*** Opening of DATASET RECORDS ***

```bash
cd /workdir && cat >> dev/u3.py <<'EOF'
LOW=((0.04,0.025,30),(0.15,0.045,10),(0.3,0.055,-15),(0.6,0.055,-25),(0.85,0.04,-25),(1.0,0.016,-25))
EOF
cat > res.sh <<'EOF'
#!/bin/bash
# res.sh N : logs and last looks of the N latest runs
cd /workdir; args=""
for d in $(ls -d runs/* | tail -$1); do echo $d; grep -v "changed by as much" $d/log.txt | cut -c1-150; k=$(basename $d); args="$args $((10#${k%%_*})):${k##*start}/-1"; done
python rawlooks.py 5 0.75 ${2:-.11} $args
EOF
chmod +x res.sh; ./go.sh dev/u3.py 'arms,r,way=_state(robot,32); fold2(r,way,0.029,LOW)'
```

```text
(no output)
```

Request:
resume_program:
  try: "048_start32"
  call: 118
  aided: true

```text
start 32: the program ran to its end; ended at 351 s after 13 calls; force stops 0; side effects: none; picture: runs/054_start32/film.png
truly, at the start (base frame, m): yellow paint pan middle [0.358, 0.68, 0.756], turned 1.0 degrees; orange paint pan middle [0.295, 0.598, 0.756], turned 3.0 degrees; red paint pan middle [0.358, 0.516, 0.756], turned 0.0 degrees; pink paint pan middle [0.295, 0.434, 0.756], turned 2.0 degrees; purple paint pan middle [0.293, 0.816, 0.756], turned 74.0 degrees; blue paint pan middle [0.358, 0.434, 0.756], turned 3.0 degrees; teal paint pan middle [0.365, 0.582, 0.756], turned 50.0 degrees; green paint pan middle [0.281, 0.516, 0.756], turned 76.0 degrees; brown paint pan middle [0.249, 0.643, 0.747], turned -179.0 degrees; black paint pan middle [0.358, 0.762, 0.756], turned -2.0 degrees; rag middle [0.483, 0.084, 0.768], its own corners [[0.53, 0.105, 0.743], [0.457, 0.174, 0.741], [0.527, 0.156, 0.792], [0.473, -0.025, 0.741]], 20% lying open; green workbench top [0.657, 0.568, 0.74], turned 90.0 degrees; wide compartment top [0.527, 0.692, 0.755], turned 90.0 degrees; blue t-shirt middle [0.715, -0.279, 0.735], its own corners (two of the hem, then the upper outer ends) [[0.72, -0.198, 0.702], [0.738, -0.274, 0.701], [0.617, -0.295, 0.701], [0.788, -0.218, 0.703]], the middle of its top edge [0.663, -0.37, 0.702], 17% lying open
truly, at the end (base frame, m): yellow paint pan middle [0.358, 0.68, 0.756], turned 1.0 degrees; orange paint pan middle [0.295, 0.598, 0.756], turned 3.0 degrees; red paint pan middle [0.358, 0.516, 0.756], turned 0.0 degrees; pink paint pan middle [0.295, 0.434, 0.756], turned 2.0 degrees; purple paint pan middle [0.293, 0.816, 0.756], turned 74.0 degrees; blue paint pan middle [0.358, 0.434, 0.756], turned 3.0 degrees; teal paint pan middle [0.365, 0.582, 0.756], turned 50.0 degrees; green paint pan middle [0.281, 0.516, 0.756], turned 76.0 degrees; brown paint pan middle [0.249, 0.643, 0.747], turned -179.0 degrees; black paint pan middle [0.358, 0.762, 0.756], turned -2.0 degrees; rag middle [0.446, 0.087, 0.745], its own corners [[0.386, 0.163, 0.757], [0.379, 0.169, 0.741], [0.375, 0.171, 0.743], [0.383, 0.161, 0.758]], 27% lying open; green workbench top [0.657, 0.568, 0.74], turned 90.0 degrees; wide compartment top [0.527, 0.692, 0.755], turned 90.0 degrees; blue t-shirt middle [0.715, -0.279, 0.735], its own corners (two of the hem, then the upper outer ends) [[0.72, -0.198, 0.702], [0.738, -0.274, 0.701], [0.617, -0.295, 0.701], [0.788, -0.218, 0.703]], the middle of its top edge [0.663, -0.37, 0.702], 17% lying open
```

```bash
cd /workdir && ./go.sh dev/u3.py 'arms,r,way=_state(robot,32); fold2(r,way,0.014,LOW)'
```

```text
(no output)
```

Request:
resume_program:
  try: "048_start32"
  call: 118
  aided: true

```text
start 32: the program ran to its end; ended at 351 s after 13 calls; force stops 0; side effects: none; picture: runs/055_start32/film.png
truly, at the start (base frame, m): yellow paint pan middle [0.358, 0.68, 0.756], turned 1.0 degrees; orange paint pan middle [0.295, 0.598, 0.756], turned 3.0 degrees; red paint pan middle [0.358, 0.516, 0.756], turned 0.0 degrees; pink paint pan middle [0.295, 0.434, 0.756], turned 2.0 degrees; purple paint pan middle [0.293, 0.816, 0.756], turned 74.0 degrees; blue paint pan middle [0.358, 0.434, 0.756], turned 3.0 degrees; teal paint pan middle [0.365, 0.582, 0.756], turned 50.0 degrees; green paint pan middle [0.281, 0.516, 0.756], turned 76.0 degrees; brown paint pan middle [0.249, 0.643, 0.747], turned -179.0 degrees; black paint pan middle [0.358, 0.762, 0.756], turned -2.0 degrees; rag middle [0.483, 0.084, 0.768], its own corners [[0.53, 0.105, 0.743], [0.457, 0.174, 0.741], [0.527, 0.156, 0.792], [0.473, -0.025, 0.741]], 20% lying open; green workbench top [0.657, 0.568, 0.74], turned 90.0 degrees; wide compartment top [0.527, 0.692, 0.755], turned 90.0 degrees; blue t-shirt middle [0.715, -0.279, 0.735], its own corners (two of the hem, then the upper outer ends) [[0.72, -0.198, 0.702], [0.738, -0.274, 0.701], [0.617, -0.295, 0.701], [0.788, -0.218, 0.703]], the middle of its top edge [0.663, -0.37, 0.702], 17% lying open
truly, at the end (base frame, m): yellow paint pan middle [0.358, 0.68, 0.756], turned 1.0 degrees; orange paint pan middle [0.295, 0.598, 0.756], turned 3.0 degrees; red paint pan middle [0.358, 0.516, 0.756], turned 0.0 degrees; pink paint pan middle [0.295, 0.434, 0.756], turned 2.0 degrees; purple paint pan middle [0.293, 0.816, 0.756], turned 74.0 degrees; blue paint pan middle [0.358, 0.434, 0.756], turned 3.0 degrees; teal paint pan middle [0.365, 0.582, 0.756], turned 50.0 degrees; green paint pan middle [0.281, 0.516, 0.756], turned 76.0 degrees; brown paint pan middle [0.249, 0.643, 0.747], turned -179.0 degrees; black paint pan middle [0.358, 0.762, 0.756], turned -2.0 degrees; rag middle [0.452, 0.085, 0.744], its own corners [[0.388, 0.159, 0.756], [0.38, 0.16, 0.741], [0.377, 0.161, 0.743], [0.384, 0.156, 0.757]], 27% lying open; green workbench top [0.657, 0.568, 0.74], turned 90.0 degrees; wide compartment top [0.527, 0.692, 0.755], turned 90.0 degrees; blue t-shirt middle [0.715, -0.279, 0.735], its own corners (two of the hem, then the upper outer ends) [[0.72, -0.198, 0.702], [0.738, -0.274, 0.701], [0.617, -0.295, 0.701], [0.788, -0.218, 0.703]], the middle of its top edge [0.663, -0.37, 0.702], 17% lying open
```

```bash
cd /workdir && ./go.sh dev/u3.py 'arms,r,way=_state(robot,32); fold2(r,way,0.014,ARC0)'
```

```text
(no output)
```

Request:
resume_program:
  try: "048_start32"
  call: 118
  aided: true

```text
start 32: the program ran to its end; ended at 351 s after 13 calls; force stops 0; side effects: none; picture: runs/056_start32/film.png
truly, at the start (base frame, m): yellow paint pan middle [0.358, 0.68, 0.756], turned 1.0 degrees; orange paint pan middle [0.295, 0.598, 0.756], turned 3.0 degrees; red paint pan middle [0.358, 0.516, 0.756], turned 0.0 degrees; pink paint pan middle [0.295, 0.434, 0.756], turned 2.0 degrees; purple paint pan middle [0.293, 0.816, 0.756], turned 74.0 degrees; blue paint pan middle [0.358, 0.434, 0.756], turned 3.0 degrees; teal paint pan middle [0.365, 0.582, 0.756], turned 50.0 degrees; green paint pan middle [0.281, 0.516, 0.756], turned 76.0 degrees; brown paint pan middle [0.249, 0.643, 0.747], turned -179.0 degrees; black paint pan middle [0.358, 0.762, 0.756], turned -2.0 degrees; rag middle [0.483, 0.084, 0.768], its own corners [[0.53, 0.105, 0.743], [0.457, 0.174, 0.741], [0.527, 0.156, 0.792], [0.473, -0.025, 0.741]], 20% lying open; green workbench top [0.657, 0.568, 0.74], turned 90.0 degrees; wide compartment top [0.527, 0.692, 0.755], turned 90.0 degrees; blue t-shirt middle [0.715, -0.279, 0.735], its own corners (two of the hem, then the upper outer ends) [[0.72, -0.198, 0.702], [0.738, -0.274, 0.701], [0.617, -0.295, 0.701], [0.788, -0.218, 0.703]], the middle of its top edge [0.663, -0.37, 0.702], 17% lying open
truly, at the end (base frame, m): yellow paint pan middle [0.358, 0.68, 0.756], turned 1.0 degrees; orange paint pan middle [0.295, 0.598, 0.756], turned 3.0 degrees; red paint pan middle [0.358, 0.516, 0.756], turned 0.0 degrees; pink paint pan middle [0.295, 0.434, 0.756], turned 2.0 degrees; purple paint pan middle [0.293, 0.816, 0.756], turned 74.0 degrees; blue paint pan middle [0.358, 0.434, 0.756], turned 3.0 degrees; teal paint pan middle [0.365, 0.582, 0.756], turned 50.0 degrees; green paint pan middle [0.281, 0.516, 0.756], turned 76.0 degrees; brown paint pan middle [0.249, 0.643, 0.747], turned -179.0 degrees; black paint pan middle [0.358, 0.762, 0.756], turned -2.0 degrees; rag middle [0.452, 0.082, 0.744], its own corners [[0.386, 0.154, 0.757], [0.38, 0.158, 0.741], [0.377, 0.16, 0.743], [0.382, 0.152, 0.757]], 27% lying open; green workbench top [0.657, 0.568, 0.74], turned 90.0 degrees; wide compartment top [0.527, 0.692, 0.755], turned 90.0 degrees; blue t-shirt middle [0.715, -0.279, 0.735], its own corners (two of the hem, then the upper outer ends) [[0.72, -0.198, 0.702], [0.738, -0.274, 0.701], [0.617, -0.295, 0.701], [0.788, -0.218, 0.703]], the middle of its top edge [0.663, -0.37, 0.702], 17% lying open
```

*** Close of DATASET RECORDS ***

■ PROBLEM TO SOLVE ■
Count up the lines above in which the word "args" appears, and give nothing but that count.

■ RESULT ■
3